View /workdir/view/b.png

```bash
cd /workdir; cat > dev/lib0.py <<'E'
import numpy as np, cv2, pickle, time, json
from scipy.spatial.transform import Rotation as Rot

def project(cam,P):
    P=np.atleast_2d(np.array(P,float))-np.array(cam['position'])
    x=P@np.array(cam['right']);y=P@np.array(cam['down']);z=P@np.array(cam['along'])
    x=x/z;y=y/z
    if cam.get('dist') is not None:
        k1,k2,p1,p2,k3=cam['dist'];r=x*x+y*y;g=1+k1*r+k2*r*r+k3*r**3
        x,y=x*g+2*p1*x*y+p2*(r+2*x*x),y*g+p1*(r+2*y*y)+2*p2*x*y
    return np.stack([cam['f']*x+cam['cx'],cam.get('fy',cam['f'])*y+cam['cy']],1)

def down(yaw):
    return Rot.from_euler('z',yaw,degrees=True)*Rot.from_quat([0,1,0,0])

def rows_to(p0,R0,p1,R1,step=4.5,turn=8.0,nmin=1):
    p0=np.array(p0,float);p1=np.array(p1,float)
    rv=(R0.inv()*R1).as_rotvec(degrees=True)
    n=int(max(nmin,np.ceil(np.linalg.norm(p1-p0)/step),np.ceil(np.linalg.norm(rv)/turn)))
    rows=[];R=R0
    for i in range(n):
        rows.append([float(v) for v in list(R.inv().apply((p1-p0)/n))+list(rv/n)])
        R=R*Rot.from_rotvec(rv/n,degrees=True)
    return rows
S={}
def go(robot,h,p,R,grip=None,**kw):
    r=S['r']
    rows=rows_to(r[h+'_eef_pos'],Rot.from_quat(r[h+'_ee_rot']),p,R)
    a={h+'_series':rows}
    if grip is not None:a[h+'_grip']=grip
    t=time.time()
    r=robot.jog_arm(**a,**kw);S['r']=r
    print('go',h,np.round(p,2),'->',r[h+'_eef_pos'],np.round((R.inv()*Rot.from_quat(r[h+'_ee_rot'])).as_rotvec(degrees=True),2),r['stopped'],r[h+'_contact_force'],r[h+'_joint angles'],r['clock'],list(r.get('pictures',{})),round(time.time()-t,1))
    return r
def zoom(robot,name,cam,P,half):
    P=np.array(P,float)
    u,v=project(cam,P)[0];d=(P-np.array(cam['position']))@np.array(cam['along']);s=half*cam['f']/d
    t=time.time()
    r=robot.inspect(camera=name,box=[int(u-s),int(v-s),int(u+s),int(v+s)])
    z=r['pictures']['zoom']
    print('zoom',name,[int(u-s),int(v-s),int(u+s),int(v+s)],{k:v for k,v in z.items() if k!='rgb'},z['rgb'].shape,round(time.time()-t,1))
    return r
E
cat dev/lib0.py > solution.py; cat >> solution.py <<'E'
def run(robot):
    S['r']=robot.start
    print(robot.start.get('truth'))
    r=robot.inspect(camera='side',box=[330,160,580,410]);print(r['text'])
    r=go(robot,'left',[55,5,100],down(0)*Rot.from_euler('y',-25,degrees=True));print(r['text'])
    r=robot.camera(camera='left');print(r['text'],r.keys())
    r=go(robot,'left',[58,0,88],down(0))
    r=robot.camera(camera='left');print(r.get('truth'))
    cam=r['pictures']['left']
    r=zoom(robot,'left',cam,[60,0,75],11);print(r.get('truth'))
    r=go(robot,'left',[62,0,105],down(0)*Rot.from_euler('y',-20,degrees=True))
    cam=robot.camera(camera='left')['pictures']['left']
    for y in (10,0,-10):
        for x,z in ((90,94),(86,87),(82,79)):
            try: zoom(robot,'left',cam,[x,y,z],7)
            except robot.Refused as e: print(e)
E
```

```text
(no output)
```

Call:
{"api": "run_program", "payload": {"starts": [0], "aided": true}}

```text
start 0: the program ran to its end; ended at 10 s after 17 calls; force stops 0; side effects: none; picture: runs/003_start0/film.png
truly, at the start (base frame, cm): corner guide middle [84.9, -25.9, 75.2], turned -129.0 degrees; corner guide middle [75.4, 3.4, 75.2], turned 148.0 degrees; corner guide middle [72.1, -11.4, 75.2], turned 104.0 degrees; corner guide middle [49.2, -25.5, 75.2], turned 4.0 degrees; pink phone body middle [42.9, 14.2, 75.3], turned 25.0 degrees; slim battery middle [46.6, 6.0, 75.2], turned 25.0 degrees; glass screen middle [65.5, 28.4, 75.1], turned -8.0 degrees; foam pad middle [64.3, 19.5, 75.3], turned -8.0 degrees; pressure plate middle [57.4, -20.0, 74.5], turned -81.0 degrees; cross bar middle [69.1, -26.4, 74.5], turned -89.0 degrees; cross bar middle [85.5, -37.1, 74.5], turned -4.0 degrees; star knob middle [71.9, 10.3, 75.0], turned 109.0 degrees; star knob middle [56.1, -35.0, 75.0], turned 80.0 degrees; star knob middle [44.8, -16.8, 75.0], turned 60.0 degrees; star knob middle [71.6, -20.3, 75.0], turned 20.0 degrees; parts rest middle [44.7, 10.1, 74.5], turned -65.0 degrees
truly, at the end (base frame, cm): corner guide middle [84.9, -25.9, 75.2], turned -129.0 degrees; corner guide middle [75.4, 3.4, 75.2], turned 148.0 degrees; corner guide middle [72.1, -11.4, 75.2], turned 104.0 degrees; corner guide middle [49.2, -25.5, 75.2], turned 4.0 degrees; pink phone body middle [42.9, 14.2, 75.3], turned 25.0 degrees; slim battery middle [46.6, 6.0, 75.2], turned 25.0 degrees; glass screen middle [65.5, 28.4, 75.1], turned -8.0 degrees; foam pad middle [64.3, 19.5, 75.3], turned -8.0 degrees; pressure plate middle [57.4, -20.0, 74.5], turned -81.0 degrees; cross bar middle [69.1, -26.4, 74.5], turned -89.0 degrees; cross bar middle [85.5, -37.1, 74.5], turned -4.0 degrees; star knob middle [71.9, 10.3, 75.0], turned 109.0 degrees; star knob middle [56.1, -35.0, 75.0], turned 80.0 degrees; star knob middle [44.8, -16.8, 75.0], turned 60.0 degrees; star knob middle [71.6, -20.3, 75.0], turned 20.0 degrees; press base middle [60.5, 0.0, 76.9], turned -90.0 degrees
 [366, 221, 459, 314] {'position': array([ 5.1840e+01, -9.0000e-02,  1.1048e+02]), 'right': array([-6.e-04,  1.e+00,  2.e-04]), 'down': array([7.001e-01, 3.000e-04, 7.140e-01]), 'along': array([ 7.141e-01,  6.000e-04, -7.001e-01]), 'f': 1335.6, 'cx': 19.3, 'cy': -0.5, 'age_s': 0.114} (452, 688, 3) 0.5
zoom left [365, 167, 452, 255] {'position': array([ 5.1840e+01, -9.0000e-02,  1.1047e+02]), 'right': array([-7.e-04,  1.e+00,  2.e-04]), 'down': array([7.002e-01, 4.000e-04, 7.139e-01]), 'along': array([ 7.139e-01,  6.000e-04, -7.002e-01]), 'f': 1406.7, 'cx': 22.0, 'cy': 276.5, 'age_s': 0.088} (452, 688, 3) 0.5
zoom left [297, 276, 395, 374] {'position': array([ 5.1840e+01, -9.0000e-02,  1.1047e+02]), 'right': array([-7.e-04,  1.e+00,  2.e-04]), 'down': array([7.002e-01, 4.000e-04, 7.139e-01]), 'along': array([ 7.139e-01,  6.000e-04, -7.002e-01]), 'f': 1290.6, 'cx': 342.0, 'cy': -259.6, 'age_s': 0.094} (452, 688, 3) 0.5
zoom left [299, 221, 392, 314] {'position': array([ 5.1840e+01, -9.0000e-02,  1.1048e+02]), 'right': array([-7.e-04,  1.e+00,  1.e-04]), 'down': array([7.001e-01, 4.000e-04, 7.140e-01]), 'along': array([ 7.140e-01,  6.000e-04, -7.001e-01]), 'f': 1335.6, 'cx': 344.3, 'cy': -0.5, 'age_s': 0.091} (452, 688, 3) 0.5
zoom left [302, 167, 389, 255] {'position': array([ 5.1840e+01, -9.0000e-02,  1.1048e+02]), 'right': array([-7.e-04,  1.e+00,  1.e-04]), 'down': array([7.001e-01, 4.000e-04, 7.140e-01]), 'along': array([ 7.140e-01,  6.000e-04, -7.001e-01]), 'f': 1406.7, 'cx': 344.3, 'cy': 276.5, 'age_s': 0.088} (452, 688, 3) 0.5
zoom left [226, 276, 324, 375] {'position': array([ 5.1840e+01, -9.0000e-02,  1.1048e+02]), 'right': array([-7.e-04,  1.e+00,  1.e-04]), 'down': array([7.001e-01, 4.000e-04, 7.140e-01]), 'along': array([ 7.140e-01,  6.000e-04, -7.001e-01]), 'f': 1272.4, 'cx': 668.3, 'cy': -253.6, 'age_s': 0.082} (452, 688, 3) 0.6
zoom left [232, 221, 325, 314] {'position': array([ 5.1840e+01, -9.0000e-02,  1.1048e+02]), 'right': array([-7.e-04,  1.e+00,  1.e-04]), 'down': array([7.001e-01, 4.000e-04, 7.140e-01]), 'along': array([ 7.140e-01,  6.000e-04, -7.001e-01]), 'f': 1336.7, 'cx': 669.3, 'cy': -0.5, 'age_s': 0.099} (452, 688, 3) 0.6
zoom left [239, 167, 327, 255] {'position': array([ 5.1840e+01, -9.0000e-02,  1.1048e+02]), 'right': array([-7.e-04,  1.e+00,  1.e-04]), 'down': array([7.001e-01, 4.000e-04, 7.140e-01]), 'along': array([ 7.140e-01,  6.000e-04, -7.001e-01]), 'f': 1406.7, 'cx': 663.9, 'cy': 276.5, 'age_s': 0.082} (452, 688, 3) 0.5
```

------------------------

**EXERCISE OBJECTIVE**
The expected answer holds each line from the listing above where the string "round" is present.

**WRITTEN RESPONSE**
    print('go',h,np.round(p,2),'->',r[h+'_eef_pos'],np.round((R.inv()*Rot.from_quat(r[h+'_ee_rot'])).as_rotvec(degrees=True),2),r['stopped'],r[h+'_contact_force'],r[h+'_joint angles'],r['clock'],list(r.get('pictures',{})),round(time.time()-t,1))
    print('zoom',name,[int(u-s),int(v-s),int(u+s),int(v+s)],{k:v for k,v in z.items() if k!='rgb'},z['rgb'].shape,round(time.time()-t,1))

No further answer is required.